Butler-Truesdale has a multifaceted take on gentrification. On the one hand, she mourns the loss of African American cultural dominance on U Street. When developer Chris Donatelli—whom she calls “my good friend”—built the Ellington apartments, she asked him whether anybody who looked like the building’s namesake would be able to live there. At the same time, however, she doesn’t blame white people for black displacement.

“People say a lot of stuff, and half the time they don’t really know what’s happening,” she says. “You have to look at the fact that most of this is about the economy. It’s about the fact that we live in these neighborhoods and did not actually buy property…When you do that, you have no real anchor, and people can do what they want to do to you.”

Crossing back east across 14th Street, we pass more buried landmarks: The Cricket storefront was You and Me Coffeeshop, where kids came to get milk shakes and hot dogs. Peking Express was her aunt’s beauty shop, called Lovely Ladies. The Rite Aid was a black-occupied office building, where her father had his accounting business.

As we squeezed past sidewalk cafes on the crowded 1300 block, Butler-Truesdale expresses annoyance that tables and chairs were crowding the pedestrian right-of-way. But she remarks favorably on Ulah Bistro’s arrangement with Suntrust Bank, which lets the restaurant use its sidewalk space for outdoor service on the weekends. “Can we sit down and do that about race?” she asks.

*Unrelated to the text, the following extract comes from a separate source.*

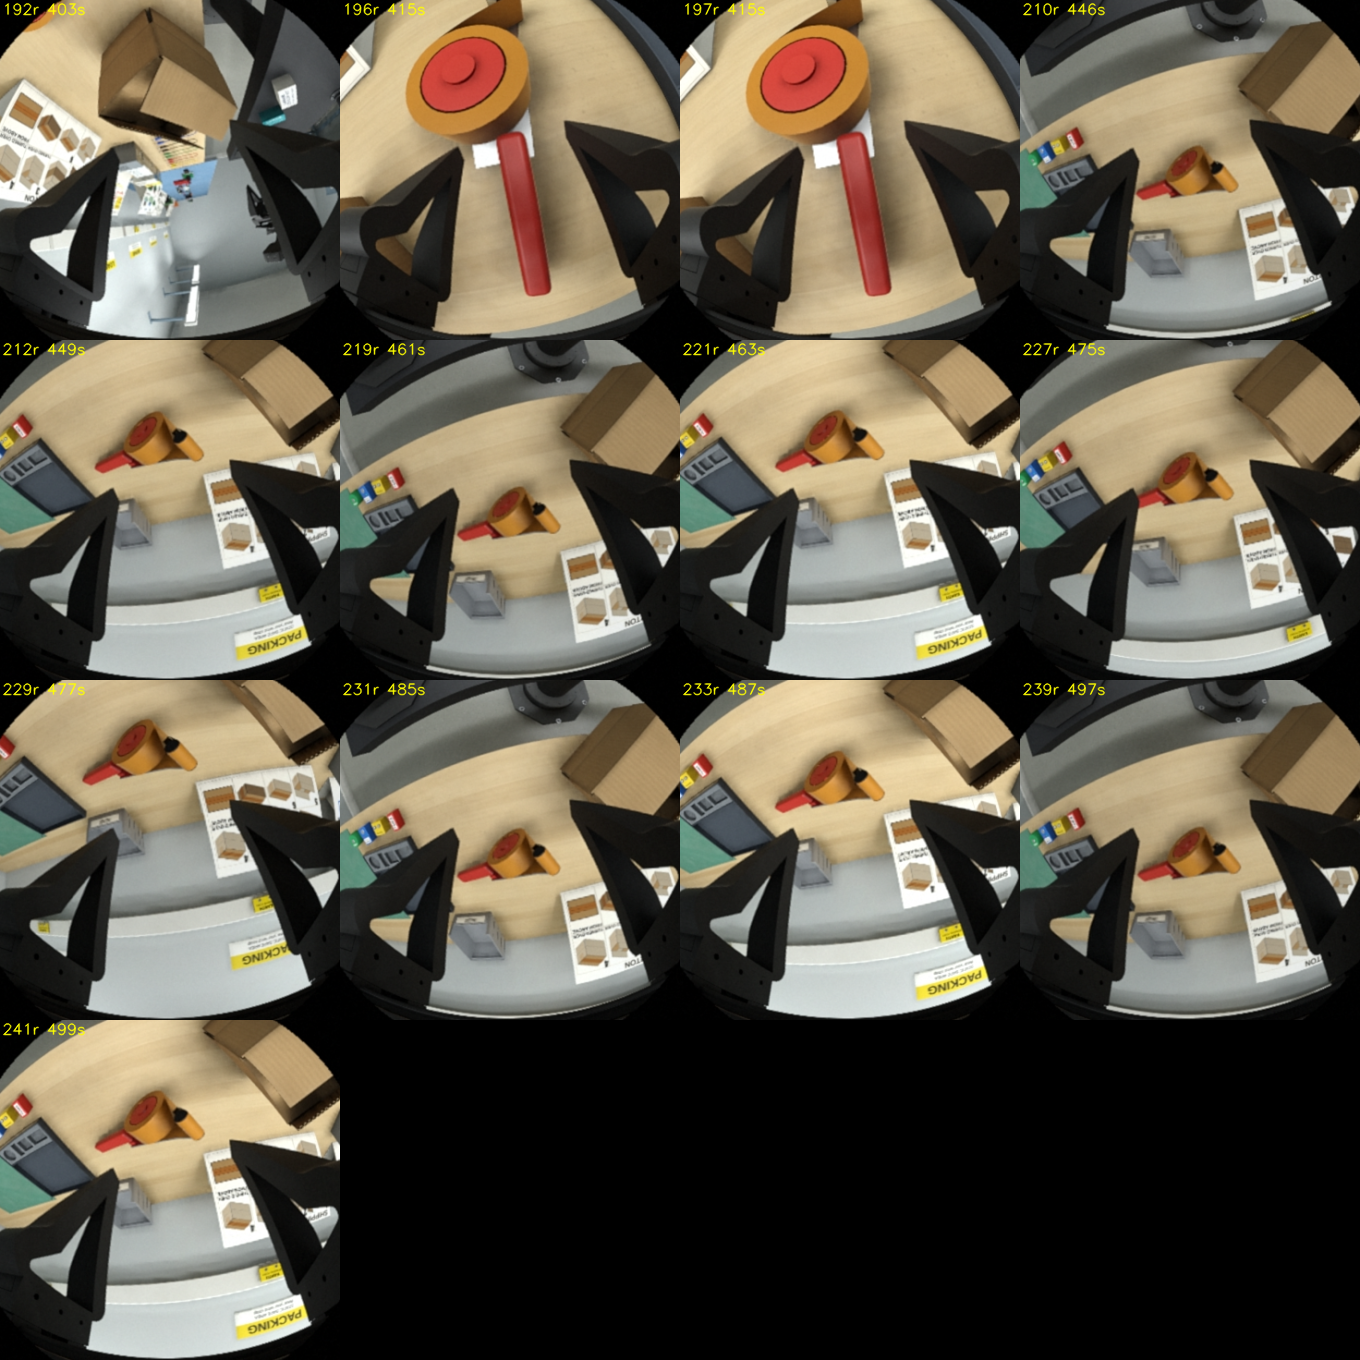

Further east, the memories keep coming. The current home of the Affinity Lab, at 918 U Street, was a business school. The newish wine bar Dickson’s housed the offices of the Capitol Spotlight, which reported on black communities when the Washington Post saw fit only to write about them when someone got killed. Turning down Florida Avenue, the CVS was North Carolina Market, where transplants from the deep South got their collard greens and fatback. “Those of us who were born here, we thought we were a step above those who went to the North Carolina Market,” Butler-Truesdale says.

South along 7th Street: Dragon Express was a cocktail lounge, where Butler-Truesdale remembers being a waitress when there were a lot of single men around (she gave me a knowing look). Wanda’s Hair Salon was Dean’s barber shop, which trained ex-convicts. Waxie Maxie’s vinyl shop, where you could listen to records before buying them, and where DJs spun in the windows. As we walked, Butler-Truesdale, always attuned to racial interactions, noticed that loitering black men looked at the pair of us—a white reporter and an older black woman—with suspicion. “You know what they’re thinking?” she asked. “First of all, ‘what is she talking about?’ And ‘is she giving away our secrets?’”

Finally, we reached the place she really wanted to get to: The Howard Theater, finally beginning to come back to life after decades of decline. She not only went to shows, but interacted with the performers in her work as a cosmetologist—she’d done James Brown’s comb-outs, she said matter-of-factly. The Howard, for Butler-Truesdale, is the most solid sign of the neighborhood’s rebirth.

Walking back, we passed Ben’s Chili Bowl, which Butler-Truesdale talks about in the video clip below. It’s one of those institutions that she’s lost. But she’s learned to move on. “Listen, it’s progress,” she says. “No matter how much I like or don’t like it, you can’t stop progress.”